Georges Thiry est un photographe belge.

A l’âge de 26 ans, il est au Congo-Belge. Il est émerveillé par les fresques géométriques ou anecdotiques qui décorent les cases indigènes. Il découvre les imagiers noirs.

Explications de la photo :

Le modèle est André Blavier, un poète belge. Il a été pris en photo par son ami Geogre Thiry.

George Thiry aimait prendre des photos des prostituées et de tout ce qui est surréaliste. Exemple : monsieur sur un vélo d’enfant avec une pipe.

George Thiry est né à Verviers en 1904 et décédé en 1994. Il passa une bonne partie de sa vie comme fonctionnaire à Bruxelles. Les photographies qu’il prenait étaient principalement des gens vivant dans ces deux villes, mais aussi des personnages plus connus dans les cercles artistiques dans les années 50 à 70.

Ces photos n’étaient pas prises au sérieux, car il n’étiquetait pas ses photos malgré que ses modèles étaient des personnes connues.

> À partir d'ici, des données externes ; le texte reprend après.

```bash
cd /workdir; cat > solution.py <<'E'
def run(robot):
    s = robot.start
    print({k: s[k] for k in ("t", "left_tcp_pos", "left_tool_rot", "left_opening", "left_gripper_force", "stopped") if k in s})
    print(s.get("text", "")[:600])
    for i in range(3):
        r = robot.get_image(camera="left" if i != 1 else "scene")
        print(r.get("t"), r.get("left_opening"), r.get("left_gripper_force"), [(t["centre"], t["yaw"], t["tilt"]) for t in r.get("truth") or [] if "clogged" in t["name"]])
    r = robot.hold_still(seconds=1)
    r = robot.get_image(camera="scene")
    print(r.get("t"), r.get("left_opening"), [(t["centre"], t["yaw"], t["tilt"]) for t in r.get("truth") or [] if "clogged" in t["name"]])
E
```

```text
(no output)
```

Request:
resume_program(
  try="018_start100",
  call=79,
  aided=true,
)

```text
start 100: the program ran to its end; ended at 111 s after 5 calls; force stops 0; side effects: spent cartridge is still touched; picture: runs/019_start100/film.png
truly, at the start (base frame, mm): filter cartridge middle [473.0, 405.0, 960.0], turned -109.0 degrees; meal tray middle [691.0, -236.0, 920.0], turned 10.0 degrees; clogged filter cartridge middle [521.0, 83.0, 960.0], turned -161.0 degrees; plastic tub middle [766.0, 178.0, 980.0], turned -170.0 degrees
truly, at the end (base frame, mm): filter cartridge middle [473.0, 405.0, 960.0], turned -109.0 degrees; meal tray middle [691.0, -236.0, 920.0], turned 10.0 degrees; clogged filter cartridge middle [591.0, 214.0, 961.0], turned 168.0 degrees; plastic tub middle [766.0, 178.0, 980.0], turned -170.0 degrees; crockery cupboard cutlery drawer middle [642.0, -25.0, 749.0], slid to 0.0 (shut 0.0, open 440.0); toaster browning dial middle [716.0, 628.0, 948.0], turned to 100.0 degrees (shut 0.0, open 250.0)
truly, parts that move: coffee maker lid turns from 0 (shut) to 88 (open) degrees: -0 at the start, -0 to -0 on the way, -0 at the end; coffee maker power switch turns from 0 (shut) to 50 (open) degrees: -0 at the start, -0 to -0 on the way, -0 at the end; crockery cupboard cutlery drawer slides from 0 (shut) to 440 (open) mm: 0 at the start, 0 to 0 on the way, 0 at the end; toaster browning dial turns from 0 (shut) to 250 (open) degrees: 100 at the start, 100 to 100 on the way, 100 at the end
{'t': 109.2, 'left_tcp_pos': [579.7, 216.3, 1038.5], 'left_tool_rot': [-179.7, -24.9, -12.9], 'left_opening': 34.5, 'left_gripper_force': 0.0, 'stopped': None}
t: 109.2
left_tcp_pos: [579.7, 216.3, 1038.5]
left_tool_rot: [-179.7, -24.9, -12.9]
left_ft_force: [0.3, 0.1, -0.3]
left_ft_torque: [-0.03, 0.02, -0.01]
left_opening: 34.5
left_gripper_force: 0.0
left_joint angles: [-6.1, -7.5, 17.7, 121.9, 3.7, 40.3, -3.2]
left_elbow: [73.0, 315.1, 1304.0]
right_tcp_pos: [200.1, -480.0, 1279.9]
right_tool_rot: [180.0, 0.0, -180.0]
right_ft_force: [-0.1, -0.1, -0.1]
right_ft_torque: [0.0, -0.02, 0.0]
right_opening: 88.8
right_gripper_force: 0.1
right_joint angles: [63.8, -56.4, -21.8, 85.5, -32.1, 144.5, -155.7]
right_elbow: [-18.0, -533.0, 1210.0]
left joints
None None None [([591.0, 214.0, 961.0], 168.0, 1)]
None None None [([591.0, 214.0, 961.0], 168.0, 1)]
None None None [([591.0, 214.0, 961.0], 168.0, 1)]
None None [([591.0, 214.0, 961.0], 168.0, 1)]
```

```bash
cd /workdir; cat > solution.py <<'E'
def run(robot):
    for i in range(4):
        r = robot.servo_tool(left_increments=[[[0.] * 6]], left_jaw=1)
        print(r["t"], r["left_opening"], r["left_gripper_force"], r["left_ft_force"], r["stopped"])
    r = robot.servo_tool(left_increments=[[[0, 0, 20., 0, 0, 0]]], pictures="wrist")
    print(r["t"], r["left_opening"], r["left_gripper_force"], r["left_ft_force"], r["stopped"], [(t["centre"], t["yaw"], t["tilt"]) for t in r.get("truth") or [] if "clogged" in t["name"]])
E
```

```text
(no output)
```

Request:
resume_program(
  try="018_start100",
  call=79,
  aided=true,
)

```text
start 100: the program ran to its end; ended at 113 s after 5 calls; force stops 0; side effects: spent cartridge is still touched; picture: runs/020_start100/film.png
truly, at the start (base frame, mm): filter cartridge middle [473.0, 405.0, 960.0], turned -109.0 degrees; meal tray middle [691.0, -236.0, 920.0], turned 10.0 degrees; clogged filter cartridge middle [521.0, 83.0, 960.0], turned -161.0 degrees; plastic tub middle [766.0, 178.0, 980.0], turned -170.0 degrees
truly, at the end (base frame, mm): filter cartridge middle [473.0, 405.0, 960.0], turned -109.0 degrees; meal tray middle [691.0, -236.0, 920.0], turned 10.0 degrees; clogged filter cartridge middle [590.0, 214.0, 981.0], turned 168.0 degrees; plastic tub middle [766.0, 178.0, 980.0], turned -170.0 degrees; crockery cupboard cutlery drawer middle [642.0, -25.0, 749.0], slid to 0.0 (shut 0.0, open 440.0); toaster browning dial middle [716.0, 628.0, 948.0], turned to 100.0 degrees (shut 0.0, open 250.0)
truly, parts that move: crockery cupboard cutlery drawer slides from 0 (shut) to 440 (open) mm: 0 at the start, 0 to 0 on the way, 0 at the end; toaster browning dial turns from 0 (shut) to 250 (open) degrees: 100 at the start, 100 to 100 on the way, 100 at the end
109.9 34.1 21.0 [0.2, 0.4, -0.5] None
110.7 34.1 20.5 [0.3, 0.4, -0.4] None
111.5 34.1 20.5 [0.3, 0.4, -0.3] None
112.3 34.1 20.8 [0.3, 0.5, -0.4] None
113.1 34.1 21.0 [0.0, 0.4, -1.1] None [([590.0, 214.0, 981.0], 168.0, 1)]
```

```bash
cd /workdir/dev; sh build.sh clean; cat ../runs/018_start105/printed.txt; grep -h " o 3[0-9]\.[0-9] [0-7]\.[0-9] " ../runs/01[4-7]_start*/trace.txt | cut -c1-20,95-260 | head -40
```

Intention artistique de l’artiste :

Georges Thiry aimait prendre aussi bien des portraits de personnes reconnues, que d’inconnus ou encore des gamins de rues. Il ne s’intéressait pas uniquement aux personnes, mais aussi aux ruines de l’après-guerre. Mr Thiry qualifiait ce qu’il faisait de « promenades artistiques ». Dans ces œuvres, nous ne pouvons pas empêcher de regarder aux détails. Malgré qu’il y ait une fraicheur dans son style où l’on arrive à être fasciné par une chaussure, il garde une certaine constance dans son entreprise.

Origine et brève explication de la photo :

La personne représentée sur cette photo est André Blavier, un ami de Georges Thiry et également une personne connue, car c’était un poète, un critique littéraire et pictural belge connu à l’époque. Elle a été prise en 1956. Ce photographe aime prendre des photos de tout ce qui est surréaliste, ce qui explique la photographie d’un homme sur un vélo d’enfant.